А через десять лет, через десять лет он — стяжатель, какого округа еще не видала. Он умеет выжать из людей все и бросить пустую, смятую кожу. Его ненавидят и боятся, — так и надо.
Люди, как зверье: полезных приручи, воспользуйся, вредных уничтожь. И женщины, — возьми, когда нужно, и выбрось, когда не нужно. И, может быть, потому они так и льнули к нему всегда: «Рабье поколение, ищущее господина и хозяина своего».
Любовь?.. Он усмехнулся. Любовь — это очень элементарно и просто.
А в темноте проступили серые глаза, полные доброй ласки и затаенно грустные...
Он скрипнул зубами и стал огибать чащу по свернувшей дороге. Здесь в прошлом месяце застрелил медведицу с медвежонком.
Прошел верст пять: все время справа, отдаваясь гулом в земле, тяжко вздымалось и падало море. Над черными деревьями стало светлеть, и звезды, все больше бледнея, исчезали.
Потянулись изгороди. Донесся слабо невыспавшийся собачий лай. Жильем потянуло. Он остановился. Справа раздвинулась чаща, и глянул молочно-мутный простор.
«Зачем?.. Куда?»
Человек постоял, опираясь на ружье, потом прошел на прогалину и сел на краю, спустив ноги над отвесным обрывом. Внизу все так же тяжко и мерно шумело, и слабо вспыхивала и гасла белеющая кайма. Чуялся огромный молочно-смутный простор, и на краю его тянулась все светлеющая полоса.
— Ну, чего жду? Зачем забрался сюда?.. Как мальчишка, как собачонка... жду чего-то...
Вздыбилась вся гордость. Но что-то сильнее гордости, сильнее всего, чем наполнялась жизнь, заставляло сидеть, свесив ноги над скалистым обрывом, жадно уходящим в бездну, где слабо мерцает всплывающая и гаснущая пенистая кайма.
И стало открываться море до самого края, до разгорающейся красной зари. А направо, налево потянулся скалистый обрыв, поверху закудрявившийся деревьями, внизу лениво надвигались мерные, успокаивающиеся волны.
В одном месте берег выгнулся широким песчано-отлогим заливом; на песке чернели опрокинутые лодки, поодаль крохотно белели домики.
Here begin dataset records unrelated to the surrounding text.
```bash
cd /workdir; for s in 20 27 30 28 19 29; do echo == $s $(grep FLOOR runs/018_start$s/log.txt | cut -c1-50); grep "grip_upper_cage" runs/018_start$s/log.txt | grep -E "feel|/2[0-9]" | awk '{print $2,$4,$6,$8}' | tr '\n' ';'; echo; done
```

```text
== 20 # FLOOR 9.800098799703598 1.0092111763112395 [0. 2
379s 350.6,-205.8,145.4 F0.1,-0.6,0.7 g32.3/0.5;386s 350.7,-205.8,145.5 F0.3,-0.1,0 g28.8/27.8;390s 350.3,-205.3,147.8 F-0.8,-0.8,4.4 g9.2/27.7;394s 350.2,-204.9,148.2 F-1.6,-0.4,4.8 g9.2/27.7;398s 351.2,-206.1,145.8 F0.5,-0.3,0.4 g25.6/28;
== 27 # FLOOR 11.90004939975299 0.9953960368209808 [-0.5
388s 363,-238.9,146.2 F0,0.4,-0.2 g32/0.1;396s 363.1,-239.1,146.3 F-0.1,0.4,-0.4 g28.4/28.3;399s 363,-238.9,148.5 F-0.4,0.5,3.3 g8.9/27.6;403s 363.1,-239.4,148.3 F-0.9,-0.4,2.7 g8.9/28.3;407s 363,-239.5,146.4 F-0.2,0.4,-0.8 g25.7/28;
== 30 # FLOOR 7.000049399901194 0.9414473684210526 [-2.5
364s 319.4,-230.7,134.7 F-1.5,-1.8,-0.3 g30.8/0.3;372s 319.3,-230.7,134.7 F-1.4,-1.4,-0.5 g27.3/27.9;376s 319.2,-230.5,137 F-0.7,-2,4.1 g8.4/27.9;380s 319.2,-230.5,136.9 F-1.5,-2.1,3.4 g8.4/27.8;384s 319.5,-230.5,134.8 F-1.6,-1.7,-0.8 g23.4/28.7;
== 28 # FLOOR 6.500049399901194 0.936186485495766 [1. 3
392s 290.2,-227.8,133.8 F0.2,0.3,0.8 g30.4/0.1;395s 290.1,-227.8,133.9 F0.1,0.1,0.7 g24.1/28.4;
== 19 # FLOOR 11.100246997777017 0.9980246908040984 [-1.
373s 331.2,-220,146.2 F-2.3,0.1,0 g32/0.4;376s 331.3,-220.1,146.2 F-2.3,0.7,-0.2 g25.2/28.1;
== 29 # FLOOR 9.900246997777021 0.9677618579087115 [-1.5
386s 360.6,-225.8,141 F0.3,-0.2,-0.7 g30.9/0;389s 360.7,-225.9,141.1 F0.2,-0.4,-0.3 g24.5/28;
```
Но один домик под черепичной крышей, казалось, поглощал море, и разгорающуюся зарю, и огромное, во все стороны открывшееся небо. Один домик под черепичной крышей.
Долго смотрел туда сидящий человек, разглядывая крохотные, немые, чернеющие окна. И вдруг то, чего больше всего боялся и чего тайно всем существом ждал, произошло: отворилась дверь, и на пороге показалась маленькая фигурка.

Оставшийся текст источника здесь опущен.